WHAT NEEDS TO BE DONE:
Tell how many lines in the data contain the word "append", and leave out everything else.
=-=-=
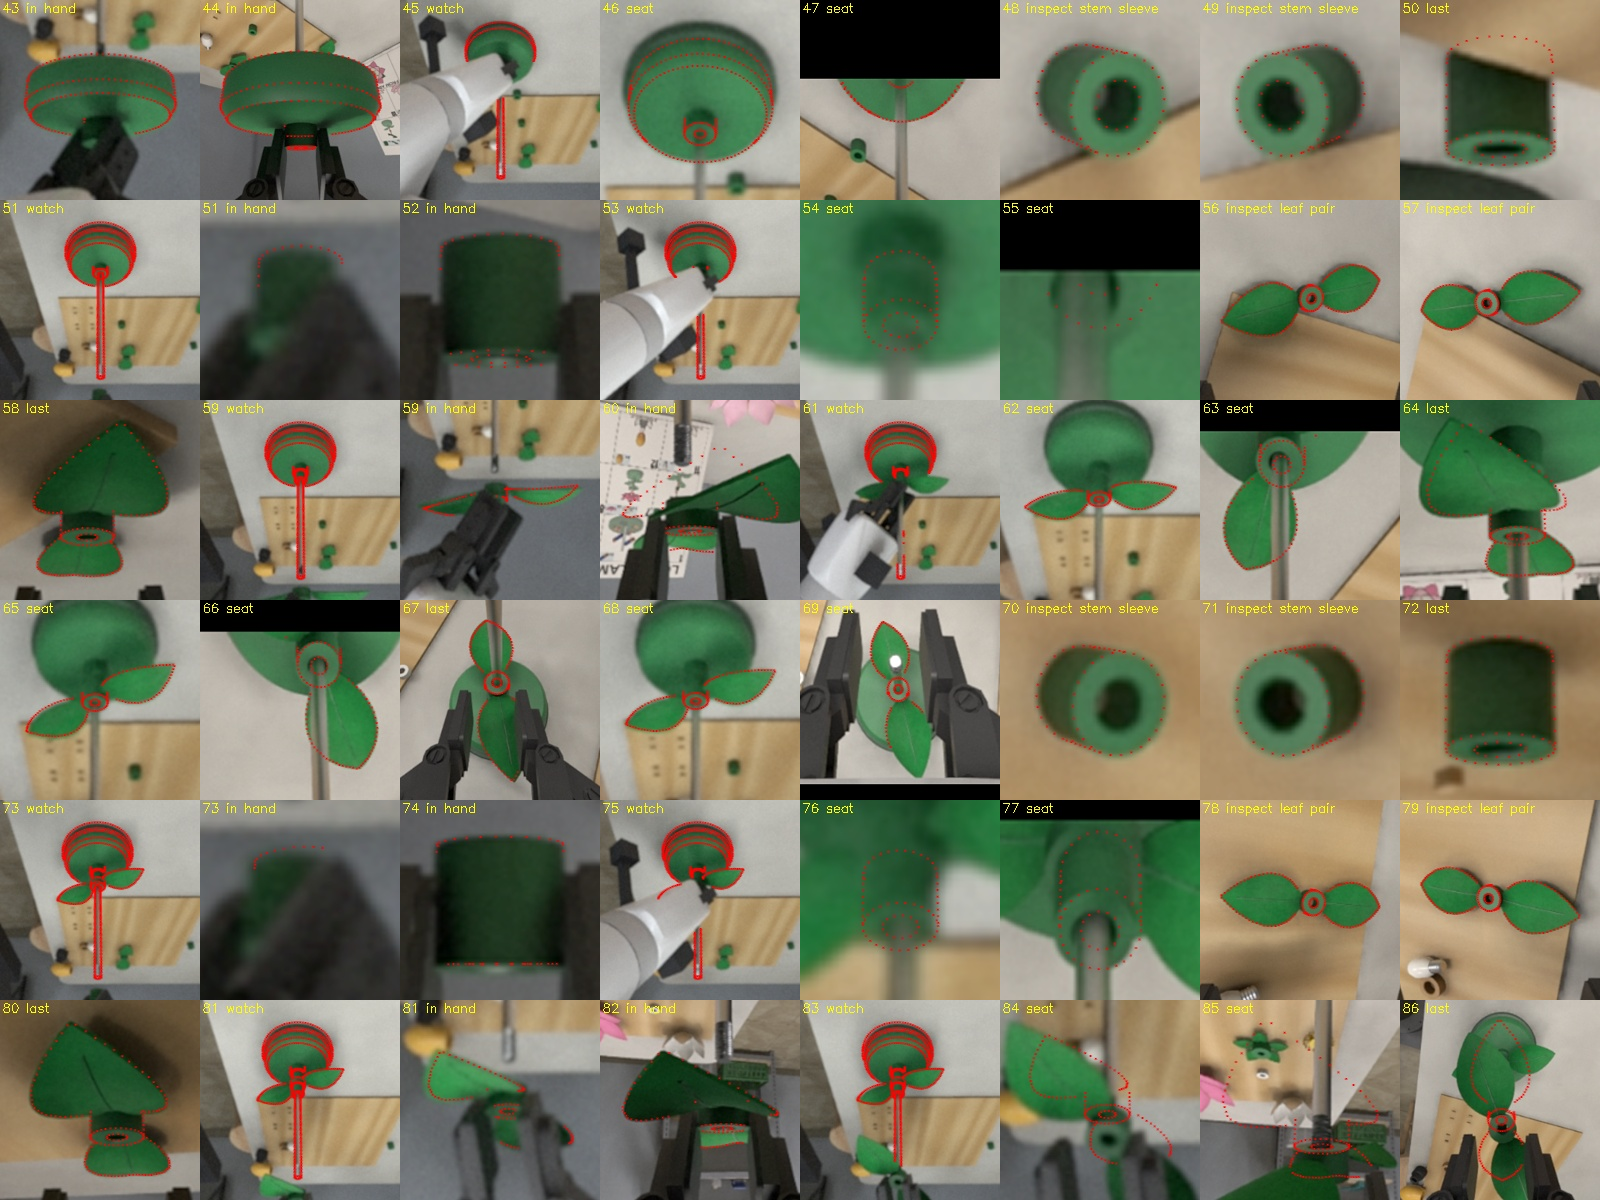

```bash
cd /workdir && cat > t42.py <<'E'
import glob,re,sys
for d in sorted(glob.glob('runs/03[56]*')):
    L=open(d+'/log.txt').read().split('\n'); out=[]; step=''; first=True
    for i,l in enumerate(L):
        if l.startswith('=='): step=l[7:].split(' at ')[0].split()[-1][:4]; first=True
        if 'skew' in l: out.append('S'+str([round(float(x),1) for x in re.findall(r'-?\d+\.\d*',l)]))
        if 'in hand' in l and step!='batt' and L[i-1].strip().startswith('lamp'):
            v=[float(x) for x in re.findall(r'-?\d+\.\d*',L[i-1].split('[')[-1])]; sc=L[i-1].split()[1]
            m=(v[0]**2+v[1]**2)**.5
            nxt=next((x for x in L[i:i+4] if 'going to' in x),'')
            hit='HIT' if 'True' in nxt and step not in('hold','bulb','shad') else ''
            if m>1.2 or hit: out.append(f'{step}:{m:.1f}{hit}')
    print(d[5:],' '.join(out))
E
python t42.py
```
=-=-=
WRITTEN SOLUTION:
2